Alec Renehan: [00:15:55] Bryce, you're a man that moves to the beat of his own drum, actually literally moved to the beat of his own drum when you studied drumming back at uni. Yes. [00:16:03][8.3]

Bryce Leske: [00:16:04] Is true. Got booted out. Yes. [00:16:05][1.3]

Alec Renehan: [00:16:06] And after you study drumming, you had a short lived but highly successful career as a Canberra nightclub deejay. So you're all about moving to your own date. And that's great, because our sponsor to kick off today's episode is all about banking to your own beat. And that is Virgin Money. [00:16:25][18.5]

Bryce Leske: [00:16:25] That's right. Ren banking with Virgin money has never been more rewarding. You can earn rewards on your everyday spending and pay zero monthly fees with the Virgin Money Go transaction account [00:16:36][10.6]

Alec Renehan: [00:16:36] and with points, perks, and epic experiences tailored to you. You can manage your money easily on the go, smash your savings goals, get money fit, and be rewarded for it. So, Bryce, are you ready to bank to your own beat? [00:16:50][13.9]

Bryce Leske: [00:16:51] OK, I'm ready to bank to my own Bayit Ren bank to your own Bayt Virgin money [00:16:56][4.6]

Alec Renehan: [00:16:57] terms and conditions and monthly criteria apply. Now let's get into the show. [00:17:01][4.0]

Bryce Leske: [00:17:02] So, Alex, at the Investor Day, you spoke about Roku's, so we might as well start there, and then we'll get some insight into a number of other companies that are on your watchlist or in your portfolio. So let's start with. What is Roku and what is the thesis? Why is it a Destructoid? [00:17:19][16.9]

Alex Pollak: [00:17:21] Roku is a television streaming company. And we I trotted it out at the ASX because it's an example of a disruptive company that's really most people haven't heard of. But it is a deeply disruptive company. It's a streaming company. Most people, when they turn on their televisions, it comes up as two, seven, nine or 10 or in the US, whatever the linear channels are in the US. Roku is a company that provides the operating system for television so that when you turn on your television, it doesn't come up as two, seven, nine or 10. It comes up with a bunch of apps. So we say it's app first, not channel first. Those apps have channels behind them, but they're not necessarily the channels that are in your local area. So when you open up the app, the Roku operating system on your television and by the way, 40 per cent of smart televisions in the US have come with Roku embedded in them, when your television, your Roku televisions, which is on it, which is on that says Disney, plus, you know, Netflix, you know, peacock networks, et cetera, et cetera, and also a whole bunch of free channels. And those free channels are channels that what they say, Roku surfaces, they find them for you because they might not be in your area. They might be areas, you know, they'll be things which are especially interested. They find that channel for you.

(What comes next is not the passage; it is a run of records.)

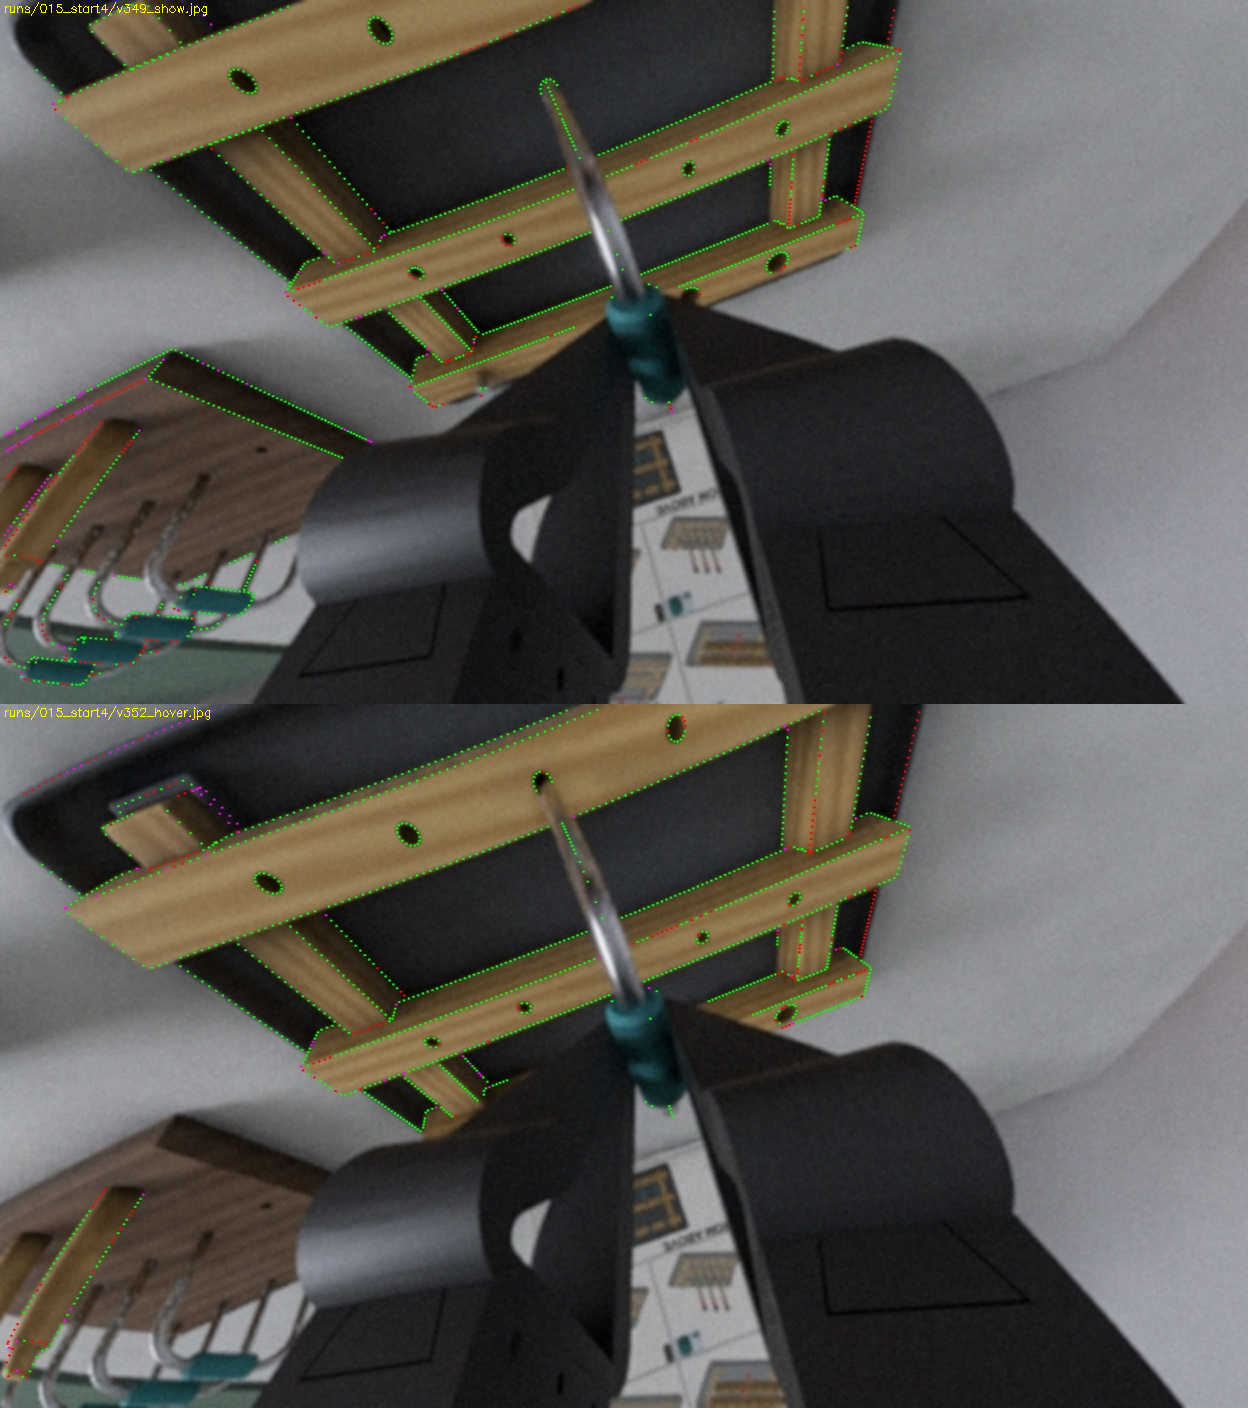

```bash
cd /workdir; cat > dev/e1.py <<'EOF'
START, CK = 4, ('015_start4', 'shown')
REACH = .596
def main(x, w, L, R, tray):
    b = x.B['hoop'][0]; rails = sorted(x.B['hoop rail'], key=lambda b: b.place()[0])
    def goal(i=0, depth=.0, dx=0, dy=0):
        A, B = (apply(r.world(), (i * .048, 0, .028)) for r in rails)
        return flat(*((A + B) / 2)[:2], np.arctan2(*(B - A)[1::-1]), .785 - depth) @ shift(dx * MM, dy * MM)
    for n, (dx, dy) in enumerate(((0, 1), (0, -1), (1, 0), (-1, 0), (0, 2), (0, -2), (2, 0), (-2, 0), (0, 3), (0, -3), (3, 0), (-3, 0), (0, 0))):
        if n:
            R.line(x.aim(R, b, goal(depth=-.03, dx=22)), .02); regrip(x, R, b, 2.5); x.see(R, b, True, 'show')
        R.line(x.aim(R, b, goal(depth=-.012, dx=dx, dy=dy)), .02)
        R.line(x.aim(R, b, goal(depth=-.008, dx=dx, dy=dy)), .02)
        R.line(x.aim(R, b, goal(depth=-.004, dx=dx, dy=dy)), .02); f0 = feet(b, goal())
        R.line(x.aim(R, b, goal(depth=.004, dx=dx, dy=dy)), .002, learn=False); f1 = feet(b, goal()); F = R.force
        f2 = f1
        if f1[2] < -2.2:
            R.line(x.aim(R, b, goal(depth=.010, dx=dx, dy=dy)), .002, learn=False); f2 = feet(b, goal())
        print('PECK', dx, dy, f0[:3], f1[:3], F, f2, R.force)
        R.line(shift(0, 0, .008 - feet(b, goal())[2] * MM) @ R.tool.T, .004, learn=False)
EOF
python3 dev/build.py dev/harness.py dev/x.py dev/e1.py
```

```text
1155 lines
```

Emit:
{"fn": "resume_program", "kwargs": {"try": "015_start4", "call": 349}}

They bring it to you in your Roku television because they know who you are. And they and they insert advertisements in that stream. Right. So so they give some of that money or a large part of that money back to the content publisher, let's say, to country and Western music channel and that and some of that money they keep themselves are you get to watch the country and Western music channel with advertisements that for free and they have tens of thousands of channels like that which are, you know, available. And they insert the advertisements and they're busy. That's their business model. They are the operating system for smart televisions. It's that quick and it doesn't mean much. But you know how your Facebook feed is a different set of ads to somebody else's Facebook feed. Some people can have a Roku television in two different rooms in the same house. The feed will be the advertisements will be different. That's what they do. [00:19:32][131.1]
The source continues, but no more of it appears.